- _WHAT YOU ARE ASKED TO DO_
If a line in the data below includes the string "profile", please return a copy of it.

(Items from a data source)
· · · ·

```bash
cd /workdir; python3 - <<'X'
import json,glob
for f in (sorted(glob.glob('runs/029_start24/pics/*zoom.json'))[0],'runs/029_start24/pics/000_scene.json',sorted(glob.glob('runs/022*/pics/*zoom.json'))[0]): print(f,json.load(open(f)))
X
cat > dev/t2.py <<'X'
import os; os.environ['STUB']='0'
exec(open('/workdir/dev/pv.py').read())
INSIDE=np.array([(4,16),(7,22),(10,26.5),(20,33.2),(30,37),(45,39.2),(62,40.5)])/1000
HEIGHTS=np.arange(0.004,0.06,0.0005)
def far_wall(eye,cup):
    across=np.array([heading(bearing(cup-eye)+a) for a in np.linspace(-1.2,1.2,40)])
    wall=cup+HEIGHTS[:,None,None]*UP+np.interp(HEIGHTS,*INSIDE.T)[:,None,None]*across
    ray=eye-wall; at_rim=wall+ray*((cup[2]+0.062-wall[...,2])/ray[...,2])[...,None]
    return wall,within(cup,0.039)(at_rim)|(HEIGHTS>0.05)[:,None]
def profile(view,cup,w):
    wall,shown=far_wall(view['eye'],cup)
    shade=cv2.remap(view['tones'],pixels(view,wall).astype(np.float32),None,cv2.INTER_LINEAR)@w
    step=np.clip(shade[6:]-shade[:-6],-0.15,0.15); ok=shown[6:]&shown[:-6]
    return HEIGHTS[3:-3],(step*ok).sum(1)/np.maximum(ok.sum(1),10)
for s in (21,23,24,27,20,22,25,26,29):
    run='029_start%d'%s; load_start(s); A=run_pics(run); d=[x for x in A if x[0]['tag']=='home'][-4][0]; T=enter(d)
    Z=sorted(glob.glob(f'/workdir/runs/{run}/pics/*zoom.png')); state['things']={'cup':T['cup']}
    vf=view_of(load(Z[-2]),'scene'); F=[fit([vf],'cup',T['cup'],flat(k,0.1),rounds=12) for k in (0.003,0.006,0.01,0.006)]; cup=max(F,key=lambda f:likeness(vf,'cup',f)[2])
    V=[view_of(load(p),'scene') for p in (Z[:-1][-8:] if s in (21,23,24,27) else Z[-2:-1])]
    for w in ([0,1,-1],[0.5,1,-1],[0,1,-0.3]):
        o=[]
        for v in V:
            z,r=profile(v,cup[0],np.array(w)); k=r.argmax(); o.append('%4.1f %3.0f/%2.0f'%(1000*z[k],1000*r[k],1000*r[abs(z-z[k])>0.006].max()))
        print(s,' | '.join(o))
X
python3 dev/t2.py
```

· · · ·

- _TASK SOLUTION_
def profile(view,cup,w):
            z,r=profile(v,cup[0],np.array(w)); k=r.argmax(); o.append('%4.1f %3.0f/%2.0f'%(1000*z[k],1000*r[k],1000*r[abs(z-z[k])>0.006].max()))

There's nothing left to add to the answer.